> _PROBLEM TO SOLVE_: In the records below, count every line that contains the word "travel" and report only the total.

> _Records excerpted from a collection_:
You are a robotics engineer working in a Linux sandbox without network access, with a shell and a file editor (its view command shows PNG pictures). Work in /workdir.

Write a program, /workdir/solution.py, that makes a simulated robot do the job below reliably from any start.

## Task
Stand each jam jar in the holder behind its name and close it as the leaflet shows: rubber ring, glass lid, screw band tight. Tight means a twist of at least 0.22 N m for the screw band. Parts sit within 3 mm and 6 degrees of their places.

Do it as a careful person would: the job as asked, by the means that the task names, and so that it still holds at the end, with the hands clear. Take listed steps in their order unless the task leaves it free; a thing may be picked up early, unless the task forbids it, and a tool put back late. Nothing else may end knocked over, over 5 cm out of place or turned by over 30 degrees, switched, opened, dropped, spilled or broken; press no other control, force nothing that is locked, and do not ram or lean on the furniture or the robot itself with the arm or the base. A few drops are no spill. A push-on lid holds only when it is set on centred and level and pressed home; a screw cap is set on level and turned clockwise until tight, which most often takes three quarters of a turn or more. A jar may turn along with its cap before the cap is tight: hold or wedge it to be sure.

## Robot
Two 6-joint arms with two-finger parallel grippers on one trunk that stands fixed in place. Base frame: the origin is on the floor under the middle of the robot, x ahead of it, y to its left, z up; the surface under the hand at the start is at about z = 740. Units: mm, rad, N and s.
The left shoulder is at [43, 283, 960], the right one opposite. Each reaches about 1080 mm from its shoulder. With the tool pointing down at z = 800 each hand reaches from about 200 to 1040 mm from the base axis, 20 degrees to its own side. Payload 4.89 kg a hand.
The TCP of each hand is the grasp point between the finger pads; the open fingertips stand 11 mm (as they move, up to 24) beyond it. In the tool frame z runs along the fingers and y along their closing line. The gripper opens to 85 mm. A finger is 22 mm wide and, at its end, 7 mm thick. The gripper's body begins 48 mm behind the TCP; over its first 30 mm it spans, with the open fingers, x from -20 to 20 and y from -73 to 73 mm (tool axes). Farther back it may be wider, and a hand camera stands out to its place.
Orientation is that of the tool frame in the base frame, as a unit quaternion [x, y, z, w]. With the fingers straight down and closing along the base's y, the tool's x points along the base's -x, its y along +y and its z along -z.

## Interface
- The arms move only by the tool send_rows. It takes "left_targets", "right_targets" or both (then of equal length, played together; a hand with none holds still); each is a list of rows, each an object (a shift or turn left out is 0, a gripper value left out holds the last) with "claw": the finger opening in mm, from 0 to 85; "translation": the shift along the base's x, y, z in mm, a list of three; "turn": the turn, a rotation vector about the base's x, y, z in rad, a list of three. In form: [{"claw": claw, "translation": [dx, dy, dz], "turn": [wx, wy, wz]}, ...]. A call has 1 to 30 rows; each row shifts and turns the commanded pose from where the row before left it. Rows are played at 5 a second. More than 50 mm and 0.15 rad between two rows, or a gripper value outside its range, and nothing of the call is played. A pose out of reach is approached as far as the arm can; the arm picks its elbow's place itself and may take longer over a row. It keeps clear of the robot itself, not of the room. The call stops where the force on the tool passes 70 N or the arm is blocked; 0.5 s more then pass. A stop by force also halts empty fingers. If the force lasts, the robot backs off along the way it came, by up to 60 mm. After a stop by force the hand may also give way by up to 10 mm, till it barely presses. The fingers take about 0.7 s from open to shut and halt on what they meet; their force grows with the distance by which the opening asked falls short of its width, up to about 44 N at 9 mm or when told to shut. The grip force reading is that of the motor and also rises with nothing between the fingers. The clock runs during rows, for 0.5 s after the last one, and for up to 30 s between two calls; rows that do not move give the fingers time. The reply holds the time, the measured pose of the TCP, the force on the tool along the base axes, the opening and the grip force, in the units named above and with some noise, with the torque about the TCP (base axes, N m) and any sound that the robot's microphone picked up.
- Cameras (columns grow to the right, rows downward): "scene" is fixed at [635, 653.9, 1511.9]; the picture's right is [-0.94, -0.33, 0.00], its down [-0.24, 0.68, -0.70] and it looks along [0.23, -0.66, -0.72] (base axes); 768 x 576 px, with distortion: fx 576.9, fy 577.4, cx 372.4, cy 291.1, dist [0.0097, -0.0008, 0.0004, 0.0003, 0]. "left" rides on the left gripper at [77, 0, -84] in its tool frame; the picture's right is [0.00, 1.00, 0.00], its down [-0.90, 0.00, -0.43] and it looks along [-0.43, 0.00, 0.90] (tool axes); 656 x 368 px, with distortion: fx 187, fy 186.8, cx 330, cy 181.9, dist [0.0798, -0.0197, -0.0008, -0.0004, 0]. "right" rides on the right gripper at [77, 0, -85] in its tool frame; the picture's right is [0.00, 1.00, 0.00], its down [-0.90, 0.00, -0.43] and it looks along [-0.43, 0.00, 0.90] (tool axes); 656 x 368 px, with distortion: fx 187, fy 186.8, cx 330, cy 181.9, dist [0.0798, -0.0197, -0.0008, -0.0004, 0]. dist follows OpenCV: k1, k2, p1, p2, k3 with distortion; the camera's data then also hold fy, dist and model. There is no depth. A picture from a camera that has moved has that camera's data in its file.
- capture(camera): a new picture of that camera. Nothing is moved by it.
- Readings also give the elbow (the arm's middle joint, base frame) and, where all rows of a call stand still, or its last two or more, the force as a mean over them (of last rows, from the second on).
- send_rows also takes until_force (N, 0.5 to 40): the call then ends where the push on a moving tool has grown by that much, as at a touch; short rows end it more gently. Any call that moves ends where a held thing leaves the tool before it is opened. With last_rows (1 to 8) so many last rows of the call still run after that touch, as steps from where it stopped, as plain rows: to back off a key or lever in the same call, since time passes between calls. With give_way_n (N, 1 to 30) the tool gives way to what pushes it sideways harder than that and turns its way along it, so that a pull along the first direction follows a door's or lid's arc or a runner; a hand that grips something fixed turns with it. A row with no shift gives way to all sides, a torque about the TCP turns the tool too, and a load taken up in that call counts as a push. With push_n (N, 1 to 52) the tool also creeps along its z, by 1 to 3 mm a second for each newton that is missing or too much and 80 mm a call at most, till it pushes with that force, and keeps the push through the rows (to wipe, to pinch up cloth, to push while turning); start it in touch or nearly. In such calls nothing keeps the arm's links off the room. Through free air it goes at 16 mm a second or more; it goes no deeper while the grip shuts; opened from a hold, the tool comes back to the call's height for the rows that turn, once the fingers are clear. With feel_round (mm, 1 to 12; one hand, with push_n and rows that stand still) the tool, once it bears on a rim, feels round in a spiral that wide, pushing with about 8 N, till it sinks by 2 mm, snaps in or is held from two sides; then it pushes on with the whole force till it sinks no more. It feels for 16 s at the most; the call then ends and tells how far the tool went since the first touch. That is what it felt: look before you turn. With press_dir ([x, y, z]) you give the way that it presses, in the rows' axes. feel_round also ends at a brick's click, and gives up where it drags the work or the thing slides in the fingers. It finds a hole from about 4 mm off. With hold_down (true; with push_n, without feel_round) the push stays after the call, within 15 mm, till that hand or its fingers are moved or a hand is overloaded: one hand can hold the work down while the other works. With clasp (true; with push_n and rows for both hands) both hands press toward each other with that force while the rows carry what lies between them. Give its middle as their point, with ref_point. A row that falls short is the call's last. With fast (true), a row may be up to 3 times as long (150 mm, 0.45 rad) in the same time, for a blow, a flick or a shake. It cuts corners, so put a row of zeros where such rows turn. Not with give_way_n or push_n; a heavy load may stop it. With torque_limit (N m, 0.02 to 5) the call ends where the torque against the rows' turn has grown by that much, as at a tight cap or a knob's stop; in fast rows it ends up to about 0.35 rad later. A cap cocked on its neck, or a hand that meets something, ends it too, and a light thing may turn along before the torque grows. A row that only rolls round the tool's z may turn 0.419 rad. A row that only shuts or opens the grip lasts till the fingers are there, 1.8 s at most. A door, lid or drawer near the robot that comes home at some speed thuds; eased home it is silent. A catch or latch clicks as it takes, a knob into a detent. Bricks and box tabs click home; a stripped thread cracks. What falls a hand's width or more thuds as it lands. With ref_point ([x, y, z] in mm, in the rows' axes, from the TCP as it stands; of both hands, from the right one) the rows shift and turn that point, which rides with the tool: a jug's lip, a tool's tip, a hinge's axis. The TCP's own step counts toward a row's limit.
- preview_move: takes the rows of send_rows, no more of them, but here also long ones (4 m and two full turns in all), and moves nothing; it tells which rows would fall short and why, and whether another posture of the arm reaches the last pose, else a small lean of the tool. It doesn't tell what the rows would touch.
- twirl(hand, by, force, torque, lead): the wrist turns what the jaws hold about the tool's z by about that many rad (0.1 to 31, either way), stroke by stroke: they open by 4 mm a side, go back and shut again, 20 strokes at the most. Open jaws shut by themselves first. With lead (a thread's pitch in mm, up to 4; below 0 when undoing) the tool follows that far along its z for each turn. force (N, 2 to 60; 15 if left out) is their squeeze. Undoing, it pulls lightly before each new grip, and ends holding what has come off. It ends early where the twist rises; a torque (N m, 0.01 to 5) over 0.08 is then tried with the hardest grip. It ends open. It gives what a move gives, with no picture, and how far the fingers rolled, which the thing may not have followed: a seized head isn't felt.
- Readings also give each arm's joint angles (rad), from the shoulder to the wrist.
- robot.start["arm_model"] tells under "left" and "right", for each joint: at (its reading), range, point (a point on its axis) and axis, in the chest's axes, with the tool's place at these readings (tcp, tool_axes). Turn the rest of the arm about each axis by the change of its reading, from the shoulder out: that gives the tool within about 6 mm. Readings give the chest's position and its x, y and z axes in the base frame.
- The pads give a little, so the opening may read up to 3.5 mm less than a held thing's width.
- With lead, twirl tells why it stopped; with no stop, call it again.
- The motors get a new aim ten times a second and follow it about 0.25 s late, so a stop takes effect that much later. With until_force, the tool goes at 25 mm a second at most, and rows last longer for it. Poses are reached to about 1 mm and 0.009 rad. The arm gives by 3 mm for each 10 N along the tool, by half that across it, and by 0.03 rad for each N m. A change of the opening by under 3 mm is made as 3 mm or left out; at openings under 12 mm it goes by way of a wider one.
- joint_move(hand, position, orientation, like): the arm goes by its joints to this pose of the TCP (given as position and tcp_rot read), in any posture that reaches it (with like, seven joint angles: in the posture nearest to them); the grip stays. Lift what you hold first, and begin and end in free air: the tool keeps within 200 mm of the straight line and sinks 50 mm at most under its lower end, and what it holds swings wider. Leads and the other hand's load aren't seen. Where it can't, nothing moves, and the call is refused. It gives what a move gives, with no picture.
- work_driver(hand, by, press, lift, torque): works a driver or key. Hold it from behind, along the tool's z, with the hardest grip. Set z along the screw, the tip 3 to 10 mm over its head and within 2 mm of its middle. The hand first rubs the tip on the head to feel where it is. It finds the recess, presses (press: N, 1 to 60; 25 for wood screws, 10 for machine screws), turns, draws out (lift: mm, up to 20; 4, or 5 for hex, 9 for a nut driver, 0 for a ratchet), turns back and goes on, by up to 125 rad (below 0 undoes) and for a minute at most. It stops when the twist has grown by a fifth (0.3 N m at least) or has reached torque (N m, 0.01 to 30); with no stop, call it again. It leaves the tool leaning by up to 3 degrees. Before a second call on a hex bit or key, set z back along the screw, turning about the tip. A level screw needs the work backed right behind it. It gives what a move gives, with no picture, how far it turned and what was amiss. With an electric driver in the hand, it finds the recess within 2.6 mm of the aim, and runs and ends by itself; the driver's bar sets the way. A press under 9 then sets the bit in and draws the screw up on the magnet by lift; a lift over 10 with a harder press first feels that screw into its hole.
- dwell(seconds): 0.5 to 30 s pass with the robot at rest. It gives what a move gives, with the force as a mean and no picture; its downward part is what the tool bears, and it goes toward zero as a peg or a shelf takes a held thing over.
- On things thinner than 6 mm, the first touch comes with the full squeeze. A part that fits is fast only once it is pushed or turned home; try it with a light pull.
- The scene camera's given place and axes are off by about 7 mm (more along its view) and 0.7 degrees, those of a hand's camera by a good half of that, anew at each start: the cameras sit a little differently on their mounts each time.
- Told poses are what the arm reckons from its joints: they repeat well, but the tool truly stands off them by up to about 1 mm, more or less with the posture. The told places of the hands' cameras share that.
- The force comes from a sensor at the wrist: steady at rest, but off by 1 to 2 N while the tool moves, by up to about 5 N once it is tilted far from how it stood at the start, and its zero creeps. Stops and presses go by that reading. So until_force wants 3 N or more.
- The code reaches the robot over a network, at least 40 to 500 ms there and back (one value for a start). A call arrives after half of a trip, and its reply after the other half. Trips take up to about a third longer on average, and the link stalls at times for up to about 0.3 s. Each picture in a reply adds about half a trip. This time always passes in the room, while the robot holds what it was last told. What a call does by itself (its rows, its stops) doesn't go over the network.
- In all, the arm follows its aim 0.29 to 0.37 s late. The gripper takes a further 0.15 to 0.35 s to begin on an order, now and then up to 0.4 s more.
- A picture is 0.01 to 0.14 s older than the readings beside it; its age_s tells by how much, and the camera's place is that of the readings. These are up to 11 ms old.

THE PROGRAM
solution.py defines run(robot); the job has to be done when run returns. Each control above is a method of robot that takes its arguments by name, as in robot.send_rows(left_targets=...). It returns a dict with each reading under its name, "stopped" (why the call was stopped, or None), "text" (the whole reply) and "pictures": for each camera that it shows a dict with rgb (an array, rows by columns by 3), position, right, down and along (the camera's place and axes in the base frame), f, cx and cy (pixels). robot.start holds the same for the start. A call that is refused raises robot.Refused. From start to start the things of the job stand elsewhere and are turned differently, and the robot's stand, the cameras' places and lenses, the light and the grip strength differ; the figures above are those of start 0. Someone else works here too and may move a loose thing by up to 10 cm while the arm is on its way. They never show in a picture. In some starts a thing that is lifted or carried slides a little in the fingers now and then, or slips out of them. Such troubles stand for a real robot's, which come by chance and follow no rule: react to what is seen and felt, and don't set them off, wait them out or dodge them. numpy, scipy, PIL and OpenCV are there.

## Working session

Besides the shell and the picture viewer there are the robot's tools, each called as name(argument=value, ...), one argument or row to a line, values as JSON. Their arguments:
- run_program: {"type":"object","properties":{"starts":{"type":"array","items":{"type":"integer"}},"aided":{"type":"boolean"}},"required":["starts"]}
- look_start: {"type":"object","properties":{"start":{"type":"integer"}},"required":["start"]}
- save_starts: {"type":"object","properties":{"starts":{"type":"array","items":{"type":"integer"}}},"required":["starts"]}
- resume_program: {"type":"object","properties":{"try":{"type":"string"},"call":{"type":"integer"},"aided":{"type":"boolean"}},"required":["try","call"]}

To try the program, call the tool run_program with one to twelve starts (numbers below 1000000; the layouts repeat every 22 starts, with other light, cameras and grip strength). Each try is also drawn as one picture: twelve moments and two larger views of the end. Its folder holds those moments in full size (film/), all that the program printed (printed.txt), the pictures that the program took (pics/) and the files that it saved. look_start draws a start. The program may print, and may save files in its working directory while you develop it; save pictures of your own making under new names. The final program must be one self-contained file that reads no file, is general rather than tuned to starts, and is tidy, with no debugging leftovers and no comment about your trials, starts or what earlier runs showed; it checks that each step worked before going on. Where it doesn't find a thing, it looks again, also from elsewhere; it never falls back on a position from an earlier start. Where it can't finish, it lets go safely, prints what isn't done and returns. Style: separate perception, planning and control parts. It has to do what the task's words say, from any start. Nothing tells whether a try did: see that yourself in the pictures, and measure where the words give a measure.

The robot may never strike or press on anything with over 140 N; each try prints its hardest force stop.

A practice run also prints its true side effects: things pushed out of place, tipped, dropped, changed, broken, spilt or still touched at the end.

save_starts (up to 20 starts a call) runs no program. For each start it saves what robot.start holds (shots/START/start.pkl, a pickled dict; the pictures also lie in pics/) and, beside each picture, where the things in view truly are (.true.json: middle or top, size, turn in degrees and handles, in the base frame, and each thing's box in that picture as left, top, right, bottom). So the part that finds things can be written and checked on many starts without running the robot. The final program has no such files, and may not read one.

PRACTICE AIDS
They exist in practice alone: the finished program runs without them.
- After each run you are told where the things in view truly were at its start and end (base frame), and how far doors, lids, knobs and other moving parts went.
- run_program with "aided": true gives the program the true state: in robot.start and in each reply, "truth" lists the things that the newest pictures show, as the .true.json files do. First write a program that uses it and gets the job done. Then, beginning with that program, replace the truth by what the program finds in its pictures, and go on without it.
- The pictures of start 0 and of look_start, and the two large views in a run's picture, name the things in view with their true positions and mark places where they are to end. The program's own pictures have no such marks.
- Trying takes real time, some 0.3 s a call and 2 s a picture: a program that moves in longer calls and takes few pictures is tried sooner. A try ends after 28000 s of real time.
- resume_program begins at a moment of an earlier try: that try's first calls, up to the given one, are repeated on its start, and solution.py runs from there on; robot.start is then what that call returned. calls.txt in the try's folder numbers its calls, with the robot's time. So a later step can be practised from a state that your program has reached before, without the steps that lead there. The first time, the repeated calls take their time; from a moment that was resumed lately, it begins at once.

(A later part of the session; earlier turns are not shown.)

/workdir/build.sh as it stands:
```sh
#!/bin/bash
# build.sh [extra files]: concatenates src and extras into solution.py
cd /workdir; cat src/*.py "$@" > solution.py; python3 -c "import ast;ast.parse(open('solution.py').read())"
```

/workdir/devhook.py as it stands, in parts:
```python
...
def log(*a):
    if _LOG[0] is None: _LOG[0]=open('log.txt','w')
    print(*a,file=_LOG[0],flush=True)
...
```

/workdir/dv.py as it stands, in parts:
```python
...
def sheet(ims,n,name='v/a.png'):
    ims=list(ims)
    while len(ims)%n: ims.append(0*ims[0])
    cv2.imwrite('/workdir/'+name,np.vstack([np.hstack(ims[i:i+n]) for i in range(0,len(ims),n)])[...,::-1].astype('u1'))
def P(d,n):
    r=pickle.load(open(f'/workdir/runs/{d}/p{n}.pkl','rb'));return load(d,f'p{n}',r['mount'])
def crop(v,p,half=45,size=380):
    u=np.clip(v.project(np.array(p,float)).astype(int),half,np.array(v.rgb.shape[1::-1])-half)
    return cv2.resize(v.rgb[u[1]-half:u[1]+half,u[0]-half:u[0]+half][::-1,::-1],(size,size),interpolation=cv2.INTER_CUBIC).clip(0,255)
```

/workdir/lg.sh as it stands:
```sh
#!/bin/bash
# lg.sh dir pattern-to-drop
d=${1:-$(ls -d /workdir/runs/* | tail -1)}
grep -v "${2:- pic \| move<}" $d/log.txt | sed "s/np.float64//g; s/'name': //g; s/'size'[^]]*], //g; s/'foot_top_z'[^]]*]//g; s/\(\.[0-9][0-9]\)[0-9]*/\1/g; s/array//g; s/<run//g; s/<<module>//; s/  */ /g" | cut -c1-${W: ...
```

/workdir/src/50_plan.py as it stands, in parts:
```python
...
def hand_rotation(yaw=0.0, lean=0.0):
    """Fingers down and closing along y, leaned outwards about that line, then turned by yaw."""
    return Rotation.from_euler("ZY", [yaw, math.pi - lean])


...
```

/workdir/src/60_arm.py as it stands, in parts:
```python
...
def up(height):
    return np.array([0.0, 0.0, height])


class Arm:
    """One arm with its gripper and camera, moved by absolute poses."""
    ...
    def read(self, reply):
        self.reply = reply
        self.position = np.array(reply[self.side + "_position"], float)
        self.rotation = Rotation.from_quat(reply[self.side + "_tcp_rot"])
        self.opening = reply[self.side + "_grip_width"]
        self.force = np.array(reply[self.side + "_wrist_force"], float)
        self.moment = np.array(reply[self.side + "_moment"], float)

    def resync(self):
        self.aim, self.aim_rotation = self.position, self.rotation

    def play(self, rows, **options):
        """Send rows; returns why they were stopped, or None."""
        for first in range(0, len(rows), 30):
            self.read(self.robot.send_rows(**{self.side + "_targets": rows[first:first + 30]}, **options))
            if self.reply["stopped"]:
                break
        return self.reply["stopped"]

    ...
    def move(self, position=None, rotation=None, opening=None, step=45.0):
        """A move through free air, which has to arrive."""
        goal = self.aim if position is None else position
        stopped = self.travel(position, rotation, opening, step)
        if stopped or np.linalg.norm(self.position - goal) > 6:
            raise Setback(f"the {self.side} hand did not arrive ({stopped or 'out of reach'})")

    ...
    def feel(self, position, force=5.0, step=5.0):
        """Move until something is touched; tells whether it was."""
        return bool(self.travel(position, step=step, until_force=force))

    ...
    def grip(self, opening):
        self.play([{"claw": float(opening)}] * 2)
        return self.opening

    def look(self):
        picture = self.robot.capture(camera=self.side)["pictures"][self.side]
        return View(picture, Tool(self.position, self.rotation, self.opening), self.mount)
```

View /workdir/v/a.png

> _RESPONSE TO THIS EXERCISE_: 2